Ela acelerou o ritmo no pau dele com uma urgência crescente, tirando-o completamente do shorts para acariciá-lo diretamente, envolvendo a carne dura e pulsante com a mão quente e levemente pegajosa pelo suor que se acumulava na palma, deslizando para cima e para baixo pelo tronco fino e comprido, venoso, sentindo cada veia proeminente e elevada sob seus dedos que se curvavam com firmeza ao redor da circunferência, a pele lisa e tensa deslizando com facilidade graças ao líquido pré-seminal que pingava da cabeça rosada e inchada em fios transparentes e viscosos, lubrificando o movimento com um brilho molhado que refletia a luz fraca da sala, um cheiro almiscarado e salgado subindo entre eles, intenso e primal, misturado com o aroma floral do perfume dela e o calor do corpo que impregnava o ar abafado. David gozou primeiro com um gemido abafado que escapou da garganta num som rouco e entrecortado, o corpo magro dele se contorcendo em espasmos incontroláveis enquanto jatos quentes e grossos de porra espirravam na barriga lisa e pálida dela, cobrindo-a em manchas viscosas e cremosas que escorriam devagar pelas dobras trêmulas e ondulantes do abdômen erótico dela, deixando rastros pegajosos que esfriavam aos poucos na pele quente dela, tremendo contra o peito dele com ondas de prazer avassaladoras que percorriam desde a base da espinha até as extremidades, deixando-o exausto e ofegante, com o coração batendo descontrolado e as pernas fracas pela liberação crua que o consumia por completo.
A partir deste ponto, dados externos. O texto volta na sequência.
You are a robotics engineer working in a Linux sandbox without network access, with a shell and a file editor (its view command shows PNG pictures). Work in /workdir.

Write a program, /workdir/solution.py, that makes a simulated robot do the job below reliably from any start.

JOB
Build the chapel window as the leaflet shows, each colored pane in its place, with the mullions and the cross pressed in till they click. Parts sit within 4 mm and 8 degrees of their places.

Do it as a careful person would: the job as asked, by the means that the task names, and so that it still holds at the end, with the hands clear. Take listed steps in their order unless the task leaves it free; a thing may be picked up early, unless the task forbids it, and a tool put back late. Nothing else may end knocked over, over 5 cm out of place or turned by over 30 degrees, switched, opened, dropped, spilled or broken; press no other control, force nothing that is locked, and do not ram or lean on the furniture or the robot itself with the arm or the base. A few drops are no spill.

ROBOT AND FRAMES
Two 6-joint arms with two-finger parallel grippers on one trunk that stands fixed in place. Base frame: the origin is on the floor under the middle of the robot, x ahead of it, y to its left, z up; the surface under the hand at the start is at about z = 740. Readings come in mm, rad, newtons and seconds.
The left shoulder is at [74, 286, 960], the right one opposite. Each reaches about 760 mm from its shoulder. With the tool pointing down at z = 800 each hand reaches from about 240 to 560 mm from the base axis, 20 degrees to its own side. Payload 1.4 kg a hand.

Karla veio logo depois, a buceta dela se contraindo com força em volta dos dedos enfiados num aperto visceral e pulsante que os sugava mais fundo, um orgasmo intenso que a percorreu como uma onda avassaladora, fazendo ela arquear as costas com um tremor profundo que sacudia os peitos pesados e balançantes, apertando as coxas grossas e carnudas com uma pressão que fazia as veias sutis na pele pálida dela se destacarem, molhando eles com uma essência abundante e quente que jorrava em pulsos rítmicos e incontroláveis, um fluido grosso e quente que ensopava a mão dele por completo, escorrendo entre os dedos em fios viscosos e pingando no sofá num fluxo transbordante que deixava manchas molhadas e pegajosas no tecido, o cheiro almiscarado da excitação dela subindo no ar abafado como um perfume cru. E viciante. Se abraçaram suados, corpos pegajosos e trêmulos entrelaçados num nó de carne quente e escorregadia, respirações ofegantes se misturando em gemidos irregulares que preenchiam o espaço com um som gutural e primitivo, o suor das peles se fundindo numa camada brilhante que fazia cada roçar parecer mais intenso, com uma mistura de euforia avassaladora que os deixava extasiados e exaustos, e uma culpa cortante que se cravava como um ferrão nos peitos acelerados, obrigando-os a se agarrar mais forte, como se o abraço pudesse dissipar o peso do que acabara de acontecer.
— Foi… intenso, como se meu corpo inteiro tivesse explodido — disse David, voz trêmula e rouca pelo prazer residual.
Karla assentiu, beijando a testa dele com lábios inchados e quentes, sentindo ainda o esperma dele esfriando sobre a pele dela.
— Nunca imaginei que fosse sentir isso… tão perfeito contigo, como se a gente tivesse esperado por isso a vida toda.